According to that same agency, the U.S. ambassador in
Santiago, Paul Simons, declared:
“The
fact that she is coming to Chile in the middle of a very
busy schedule shows the importance she is giving to
conversations with her colleague, Chancellor Foxley, and
with the President about our positive agenda.”
“Brazil
and Chile ‘are countries that are friends and strategic
regional partners of the United States’, the diplomat added
in a press conference.
“With
the Chilean authorities, Rice will be discussing the state
of bilateral relations, but also the regional situation
following the serious crisis created by the Colombian
military incursion into Ecuadorian territory, resulting in
the death of the second-in-command of the FARC guerrillas,
Raúl Reyes.
“’We
shall be talking about the regional situation’, Simons
disclosed.
“In
Santiago, Rice will also give the go-ahead to her Chilean
colleague for the so-called ‘Chile-California Plan for the
Twenty-first Century’, an agreement that would like to take
advantage of similarities in geography, climate and
productivity between the South American country and that
U.S. state.
“The
agreement is unprecedented and it came up following a
personal conversation between Foxley and Rice, according to
ambassador Simons without disclosing any more details.”
Unquestionably, the U.S. ambassador in Chile, as it is his
habit let too much slip out, speaking of a plan that the
Chilean government still hasn’t even publicly mentioned, nor
has there been any decision made about something that
appears to be a fantasy from Arabian Nights.
On the
Internet there is also much news about the U.S. Secretary of
State's tour. On March 13th, the following headlines could
be read:
BBC
World – London, Great Britain. “Rice: Borders, No Hiding
Places.”
Terra –
News Portal, Spain. “Rice Ratifies in Brazil U.S.
Commitment with Colombia and Against the FARC.”
Alarde
– Brazilian newspaper. “U.S. Defends South American
Security Plan."
El
Observador
– Venezuelan newspaper. “Rice Insists that U.S. Studies
Information about Alleged Venezuelan Ties with the FARC."
Ansalatine
– Italian News Agency. “Rice proposes joint action against
FARC.”
BBC
World – London, Great Britain. “Rice Visits ‘Strategic’
Partners”
El
Nuevo Diario
– Nicaraguan newspaper. “U.S. Toughens Rhetoric against
Chávez in Rice’s Tour”
AFP –
French News Agency. “Rice Will Visit Chile to Consolidate
Ties and Talk about the Regional Situation.”
EFE –
Spanish News Agency. “Rice Ratifies in Brazil U.S.

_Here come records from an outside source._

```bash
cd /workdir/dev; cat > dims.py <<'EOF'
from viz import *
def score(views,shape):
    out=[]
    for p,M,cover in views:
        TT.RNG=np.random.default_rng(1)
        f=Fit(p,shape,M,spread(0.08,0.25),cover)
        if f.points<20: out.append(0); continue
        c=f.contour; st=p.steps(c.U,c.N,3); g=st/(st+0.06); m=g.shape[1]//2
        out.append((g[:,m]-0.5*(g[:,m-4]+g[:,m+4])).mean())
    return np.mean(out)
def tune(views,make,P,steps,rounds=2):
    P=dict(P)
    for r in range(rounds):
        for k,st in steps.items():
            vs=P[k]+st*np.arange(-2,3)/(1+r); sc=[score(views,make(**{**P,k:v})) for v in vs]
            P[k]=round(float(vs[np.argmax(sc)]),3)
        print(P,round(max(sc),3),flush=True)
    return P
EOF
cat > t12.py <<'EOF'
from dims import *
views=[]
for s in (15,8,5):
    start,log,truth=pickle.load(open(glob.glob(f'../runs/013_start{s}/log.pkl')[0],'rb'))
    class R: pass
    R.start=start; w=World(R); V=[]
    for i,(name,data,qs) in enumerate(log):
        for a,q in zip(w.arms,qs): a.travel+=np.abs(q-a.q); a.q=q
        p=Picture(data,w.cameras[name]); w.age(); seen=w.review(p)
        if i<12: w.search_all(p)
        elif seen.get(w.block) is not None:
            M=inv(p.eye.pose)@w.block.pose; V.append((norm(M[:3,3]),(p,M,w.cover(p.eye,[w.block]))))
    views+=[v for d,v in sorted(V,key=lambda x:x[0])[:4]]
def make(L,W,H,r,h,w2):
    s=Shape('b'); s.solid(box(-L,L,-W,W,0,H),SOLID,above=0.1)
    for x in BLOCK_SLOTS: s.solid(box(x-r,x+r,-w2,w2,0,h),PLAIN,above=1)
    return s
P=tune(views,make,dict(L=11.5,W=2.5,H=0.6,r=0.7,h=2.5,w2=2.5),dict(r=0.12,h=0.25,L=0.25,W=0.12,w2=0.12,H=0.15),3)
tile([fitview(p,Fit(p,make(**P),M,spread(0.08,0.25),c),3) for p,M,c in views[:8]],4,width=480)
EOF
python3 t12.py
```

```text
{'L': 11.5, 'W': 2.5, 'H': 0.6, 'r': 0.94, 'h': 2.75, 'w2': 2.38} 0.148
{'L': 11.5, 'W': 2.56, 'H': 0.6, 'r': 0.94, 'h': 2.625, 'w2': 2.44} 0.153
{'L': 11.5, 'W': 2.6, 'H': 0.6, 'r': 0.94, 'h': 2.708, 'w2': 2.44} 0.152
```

Commitment with Colombia and Against the FARC.”
AFP –
French News Agency. “Rice: U.S. Examines Ties between
Chávez and FARC and will Take Action".
La
Prensa
– Argentine newspaper. “Borders cannot be a Hide-Out, U.S.
Warns".
On
March 14th, O Estado de Sao Paulo, a
Brazilian news site, successively sends three articles
titled: “Untimely Interference”, “Rice Discusses African
Tourism in Bahia” and “Amorim and ‘Condi' Make Mistakes.”
O Globo
on Line – Digital Site of the Brazilian TV channel.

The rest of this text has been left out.